Left, Right, Left, Right

So. 51 days into the redesign, and where am I at?

It’s going pretty well, actually. I’ve converted all of the pages except the photo galleries to the new (provisional) design, and even those should be done very soon. That’s the easy part. Now that I’ve got the styles in place, I’ll be able to shuffle things around much more easily. CSS-based layouts are a godsend, they are. I’ve still got a lot to learn (no duh), but it doesn’t look so intimidating anymore.

So. 51 days into the redesign, and where am I at?

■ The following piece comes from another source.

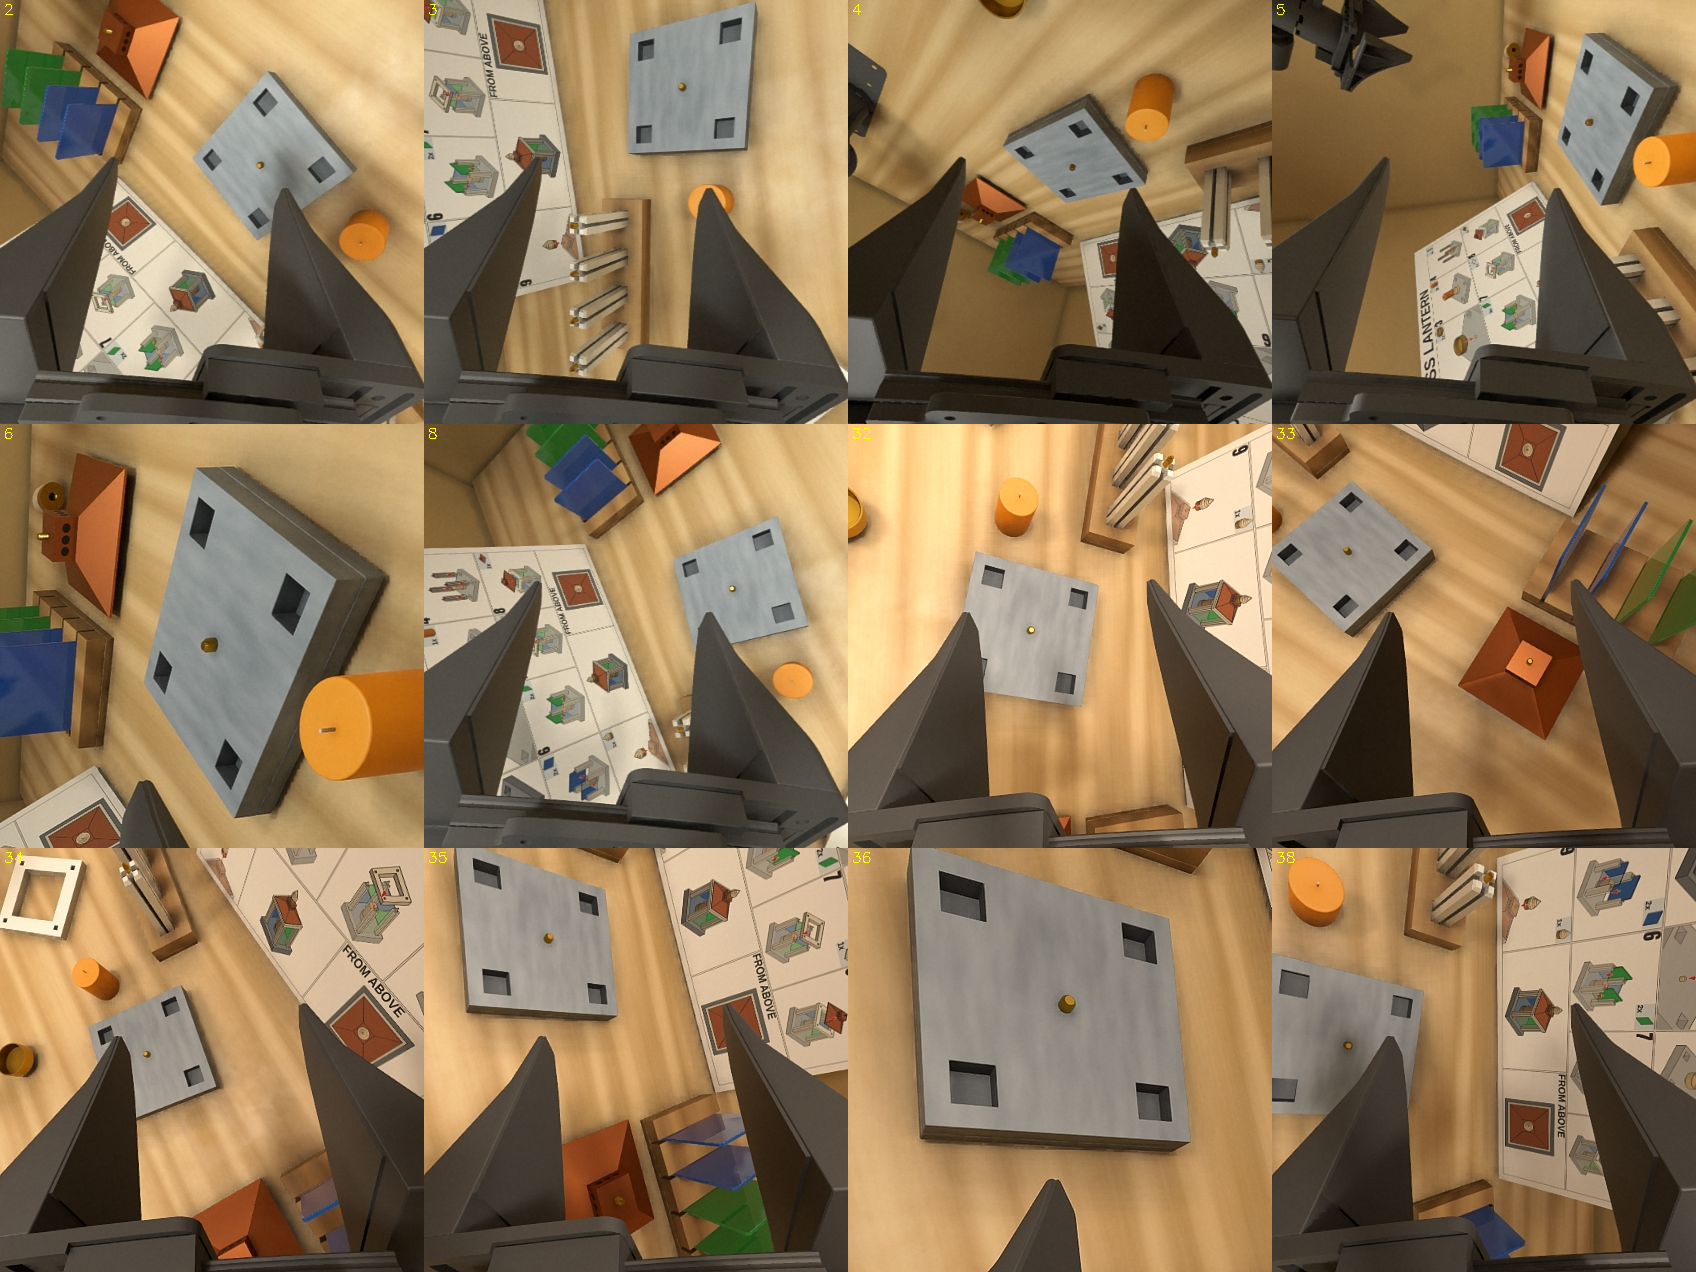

It’s going pretty well, actually. I’ve converted all of the pages except the photo galleries to the new (provisional) design, and even those should be done very soon. That’s the easy part. Now that I’ve got the styles in place, I’ll be able to shuffle things around much more easily. CSS-based layouts are a godsend, they are. I’ve still got a lot to learn (no duh), but it doesn’t look so intimidating anymore. At first, I was going to stick to my trusty old table-based layout; but when I tried to get a little fancier I ended up with massively nested tables, so I said “Fuck that noise!” and took the plunge. CSS all the way, baby. Haven’t looked back since. In fact, a while later, I decided to move the sidebar from left to right. All it took were a few changes in the stylesheet, and boom, all my pages had their sidebar on the right. Seriously, how awesome is that? If I hadn’t been enlightened before, that would have done it for sure.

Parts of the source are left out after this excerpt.